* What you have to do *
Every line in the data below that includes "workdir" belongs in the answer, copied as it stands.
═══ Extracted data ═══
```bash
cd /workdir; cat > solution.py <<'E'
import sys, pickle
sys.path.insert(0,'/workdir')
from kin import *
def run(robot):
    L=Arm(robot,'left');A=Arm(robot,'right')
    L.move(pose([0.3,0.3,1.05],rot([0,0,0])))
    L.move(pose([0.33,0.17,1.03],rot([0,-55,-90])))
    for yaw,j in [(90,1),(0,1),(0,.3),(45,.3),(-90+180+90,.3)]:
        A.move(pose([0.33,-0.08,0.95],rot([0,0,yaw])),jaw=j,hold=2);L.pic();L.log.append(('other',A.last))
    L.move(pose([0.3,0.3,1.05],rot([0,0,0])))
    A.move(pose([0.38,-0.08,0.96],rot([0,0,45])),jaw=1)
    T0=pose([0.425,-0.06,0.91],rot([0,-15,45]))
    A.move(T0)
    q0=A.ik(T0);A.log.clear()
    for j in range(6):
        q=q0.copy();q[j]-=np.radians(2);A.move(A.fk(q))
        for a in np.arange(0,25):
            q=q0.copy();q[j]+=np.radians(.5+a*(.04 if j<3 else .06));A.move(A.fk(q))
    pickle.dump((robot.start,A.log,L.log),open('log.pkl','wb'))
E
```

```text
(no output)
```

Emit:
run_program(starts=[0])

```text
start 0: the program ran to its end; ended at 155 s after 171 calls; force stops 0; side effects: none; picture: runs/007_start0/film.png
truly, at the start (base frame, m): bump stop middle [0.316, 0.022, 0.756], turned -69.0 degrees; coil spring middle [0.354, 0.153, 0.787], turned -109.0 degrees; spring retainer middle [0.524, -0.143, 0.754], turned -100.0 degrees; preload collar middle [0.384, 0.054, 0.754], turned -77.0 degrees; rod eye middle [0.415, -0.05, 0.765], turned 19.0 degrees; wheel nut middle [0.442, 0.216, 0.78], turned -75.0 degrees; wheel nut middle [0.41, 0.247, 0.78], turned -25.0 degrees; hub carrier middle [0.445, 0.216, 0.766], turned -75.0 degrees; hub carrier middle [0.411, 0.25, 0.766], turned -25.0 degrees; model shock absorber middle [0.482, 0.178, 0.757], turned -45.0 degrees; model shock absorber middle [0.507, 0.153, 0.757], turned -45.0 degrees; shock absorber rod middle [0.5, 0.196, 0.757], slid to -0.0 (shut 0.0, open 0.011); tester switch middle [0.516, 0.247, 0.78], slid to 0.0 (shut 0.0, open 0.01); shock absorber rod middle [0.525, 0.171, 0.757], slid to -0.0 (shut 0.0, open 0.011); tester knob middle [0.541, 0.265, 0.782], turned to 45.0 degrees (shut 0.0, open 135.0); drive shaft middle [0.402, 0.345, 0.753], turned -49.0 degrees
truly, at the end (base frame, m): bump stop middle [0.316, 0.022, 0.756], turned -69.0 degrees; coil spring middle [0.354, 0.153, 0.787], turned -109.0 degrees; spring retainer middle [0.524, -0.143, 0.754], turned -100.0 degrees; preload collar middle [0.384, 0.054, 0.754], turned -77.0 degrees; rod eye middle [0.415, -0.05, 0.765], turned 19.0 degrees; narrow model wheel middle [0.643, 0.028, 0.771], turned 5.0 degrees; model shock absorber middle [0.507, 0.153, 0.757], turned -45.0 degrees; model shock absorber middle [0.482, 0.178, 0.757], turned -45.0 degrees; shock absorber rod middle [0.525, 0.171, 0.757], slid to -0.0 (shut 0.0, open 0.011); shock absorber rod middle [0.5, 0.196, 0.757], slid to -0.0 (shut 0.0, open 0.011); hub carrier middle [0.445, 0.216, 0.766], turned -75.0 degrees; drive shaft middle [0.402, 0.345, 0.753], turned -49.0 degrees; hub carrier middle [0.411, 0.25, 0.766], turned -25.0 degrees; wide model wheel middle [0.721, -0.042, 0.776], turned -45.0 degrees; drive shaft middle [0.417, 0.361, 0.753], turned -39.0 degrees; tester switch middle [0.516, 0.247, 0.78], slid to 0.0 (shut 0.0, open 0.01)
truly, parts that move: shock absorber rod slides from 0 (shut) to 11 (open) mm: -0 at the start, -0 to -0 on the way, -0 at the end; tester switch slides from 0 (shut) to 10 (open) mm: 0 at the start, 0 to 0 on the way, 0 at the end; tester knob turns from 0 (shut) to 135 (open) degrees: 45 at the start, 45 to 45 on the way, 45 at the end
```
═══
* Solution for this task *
cd /workdir; cat > solution.py <<'E'
sys.path.insert(0,'/workdir')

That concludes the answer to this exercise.